Arq® Blog

Backing Up Cloud-Only Files with Arq

If you use iCloud Drive, OneDrive, Dropbox, Google Drive, or a similar cloud-storage service, you’ve probably noticed that some of your files have a small cloud badge on the icon. Those are dataless files (also called cloud-only files or placeholders) — files whose metadata lives on your local disk, but whose contents live only in the cloud. Your cloud provider downloads the contents on demand when you open the file, and may evict it again later to free up disk space.

Backing up dataless files is tricky, because Arq’s usual approach — taking a point-in-time snapshot of the disk and reading from the snapshot — doesn’t work for them. The snapshot captures the placeholder, but not the file’s contents. And reading from inside a snapshot doesn’t trigger the cloud provider to download the contents; only reading from the live filesystem does.

Arq has handled this on macOS for a while. With the latest release, Arq handles it on Windows too.

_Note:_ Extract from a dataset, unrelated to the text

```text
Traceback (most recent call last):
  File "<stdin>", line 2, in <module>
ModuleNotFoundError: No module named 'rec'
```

Three choices for each backup plan

Open your backup plan’s Options and find the Dataless files menu (called Cloud-only files on Windows). You’ll see three options:

  • Treat as error (the default) — Arq logs an error for each dataless file it finds and doesn’t back up the file. Use this when you want to know exactly which files weren’t backed up.
  • Skip — Arq silently skips dataless files. Other files in the same plan back up normally.
  • Materialize and back up — Arq reads each dataless file live, which causes the cloud provider to download its contents. Arq then backs up the downloaded contents. On macOS, Arq also tells the system to re-evict the file after backing it up, so the disk space the user freed up stays freed up.

How materialized files get re-evicted

On macOS, Arq tracks every dataless file it materializes during a backup and tells macOS to evict each one after backing it up — telling FileProvider to discard the local contents and return the file to its cloud-only state.

On Windows there’s no API for Arq to do this directly, so re-eviction happens through your sync engine’s own background cleanup:

  • OneDrive — In Settings → System → Storage → Storage Sense, enable “Content will become online-only if not opened for more than [N] days” and pick a number of days.
  • Dropbox — In Dropbox preferences, go to Sync and enable “Save hard drive space automatically”.
  • Manual — You can always right-click any file in File Explorer and choose “Free up space” to immediately return it to its cloud-only state.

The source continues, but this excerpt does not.